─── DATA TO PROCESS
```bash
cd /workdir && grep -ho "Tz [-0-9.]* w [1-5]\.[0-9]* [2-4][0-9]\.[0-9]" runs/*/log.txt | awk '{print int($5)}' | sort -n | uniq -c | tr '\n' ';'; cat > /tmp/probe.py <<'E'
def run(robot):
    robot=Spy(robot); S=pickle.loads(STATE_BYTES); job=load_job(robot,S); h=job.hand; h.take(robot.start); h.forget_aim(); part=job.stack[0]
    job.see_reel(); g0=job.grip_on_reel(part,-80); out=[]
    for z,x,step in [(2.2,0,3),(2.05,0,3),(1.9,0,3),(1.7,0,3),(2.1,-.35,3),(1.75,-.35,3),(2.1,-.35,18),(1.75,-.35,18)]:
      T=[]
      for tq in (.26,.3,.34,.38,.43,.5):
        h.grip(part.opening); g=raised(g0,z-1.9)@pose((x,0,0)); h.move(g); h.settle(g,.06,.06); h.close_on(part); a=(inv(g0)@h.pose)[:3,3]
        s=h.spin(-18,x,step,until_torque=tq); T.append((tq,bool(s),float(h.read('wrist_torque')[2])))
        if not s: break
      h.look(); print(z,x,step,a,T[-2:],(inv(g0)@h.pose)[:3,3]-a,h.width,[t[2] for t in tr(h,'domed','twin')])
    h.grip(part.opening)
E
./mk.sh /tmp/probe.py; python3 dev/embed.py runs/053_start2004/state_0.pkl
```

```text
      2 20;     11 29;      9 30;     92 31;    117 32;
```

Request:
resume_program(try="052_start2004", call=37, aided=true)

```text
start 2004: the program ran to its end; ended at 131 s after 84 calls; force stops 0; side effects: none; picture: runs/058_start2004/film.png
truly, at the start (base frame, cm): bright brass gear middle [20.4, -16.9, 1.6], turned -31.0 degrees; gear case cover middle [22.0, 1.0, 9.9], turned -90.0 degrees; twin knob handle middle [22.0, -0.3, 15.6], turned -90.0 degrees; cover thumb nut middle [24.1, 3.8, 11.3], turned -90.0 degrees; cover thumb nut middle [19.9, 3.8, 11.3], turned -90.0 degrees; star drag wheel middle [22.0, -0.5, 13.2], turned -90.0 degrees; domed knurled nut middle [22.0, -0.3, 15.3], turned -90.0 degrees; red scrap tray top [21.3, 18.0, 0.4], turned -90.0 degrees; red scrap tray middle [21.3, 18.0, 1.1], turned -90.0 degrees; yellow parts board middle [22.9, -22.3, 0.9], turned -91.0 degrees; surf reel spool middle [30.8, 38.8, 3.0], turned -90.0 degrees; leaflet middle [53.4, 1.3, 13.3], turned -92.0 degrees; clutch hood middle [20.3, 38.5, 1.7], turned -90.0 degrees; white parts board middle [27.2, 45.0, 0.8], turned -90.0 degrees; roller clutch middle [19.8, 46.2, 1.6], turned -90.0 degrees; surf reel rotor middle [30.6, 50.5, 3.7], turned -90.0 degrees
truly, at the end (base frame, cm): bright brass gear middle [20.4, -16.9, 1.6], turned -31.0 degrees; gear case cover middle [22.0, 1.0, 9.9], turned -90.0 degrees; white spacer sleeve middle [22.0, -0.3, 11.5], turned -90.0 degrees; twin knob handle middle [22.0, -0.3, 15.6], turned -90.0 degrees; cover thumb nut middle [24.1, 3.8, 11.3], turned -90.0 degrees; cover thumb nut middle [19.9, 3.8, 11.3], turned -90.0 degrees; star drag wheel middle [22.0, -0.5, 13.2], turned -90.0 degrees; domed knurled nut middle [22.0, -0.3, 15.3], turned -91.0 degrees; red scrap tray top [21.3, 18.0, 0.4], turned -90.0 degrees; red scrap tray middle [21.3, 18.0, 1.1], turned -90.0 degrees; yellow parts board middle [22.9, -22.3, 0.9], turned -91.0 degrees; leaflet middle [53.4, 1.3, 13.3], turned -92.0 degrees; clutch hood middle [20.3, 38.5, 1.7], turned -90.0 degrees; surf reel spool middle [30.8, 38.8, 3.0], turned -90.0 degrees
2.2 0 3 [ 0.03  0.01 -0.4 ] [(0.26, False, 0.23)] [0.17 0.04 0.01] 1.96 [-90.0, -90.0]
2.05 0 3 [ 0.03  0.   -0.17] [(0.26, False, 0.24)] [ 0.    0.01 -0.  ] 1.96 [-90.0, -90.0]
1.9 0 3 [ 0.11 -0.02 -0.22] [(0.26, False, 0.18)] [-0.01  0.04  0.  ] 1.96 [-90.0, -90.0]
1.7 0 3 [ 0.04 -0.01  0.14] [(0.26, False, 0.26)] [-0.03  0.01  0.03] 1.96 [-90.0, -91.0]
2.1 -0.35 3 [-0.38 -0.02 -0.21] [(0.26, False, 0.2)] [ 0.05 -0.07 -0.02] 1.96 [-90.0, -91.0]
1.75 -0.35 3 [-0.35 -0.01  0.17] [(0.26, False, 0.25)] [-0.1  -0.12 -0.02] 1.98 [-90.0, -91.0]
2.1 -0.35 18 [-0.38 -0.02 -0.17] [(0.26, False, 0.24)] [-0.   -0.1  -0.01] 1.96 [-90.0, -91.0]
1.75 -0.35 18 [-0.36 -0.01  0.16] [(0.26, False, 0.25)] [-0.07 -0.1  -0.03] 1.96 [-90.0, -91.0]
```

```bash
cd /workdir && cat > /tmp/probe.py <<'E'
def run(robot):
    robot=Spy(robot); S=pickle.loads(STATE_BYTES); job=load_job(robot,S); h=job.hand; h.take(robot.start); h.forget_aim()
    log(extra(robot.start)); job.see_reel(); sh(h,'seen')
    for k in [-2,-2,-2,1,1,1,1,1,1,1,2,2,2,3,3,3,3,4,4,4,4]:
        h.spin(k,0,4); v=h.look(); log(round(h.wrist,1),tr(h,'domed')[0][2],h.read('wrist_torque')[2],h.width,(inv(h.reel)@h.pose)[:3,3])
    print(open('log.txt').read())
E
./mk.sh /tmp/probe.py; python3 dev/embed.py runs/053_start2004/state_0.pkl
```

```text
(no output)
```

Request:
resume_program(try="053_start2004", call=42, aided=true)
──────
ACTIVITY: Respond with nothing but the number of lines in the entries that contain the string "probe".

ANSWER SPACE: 4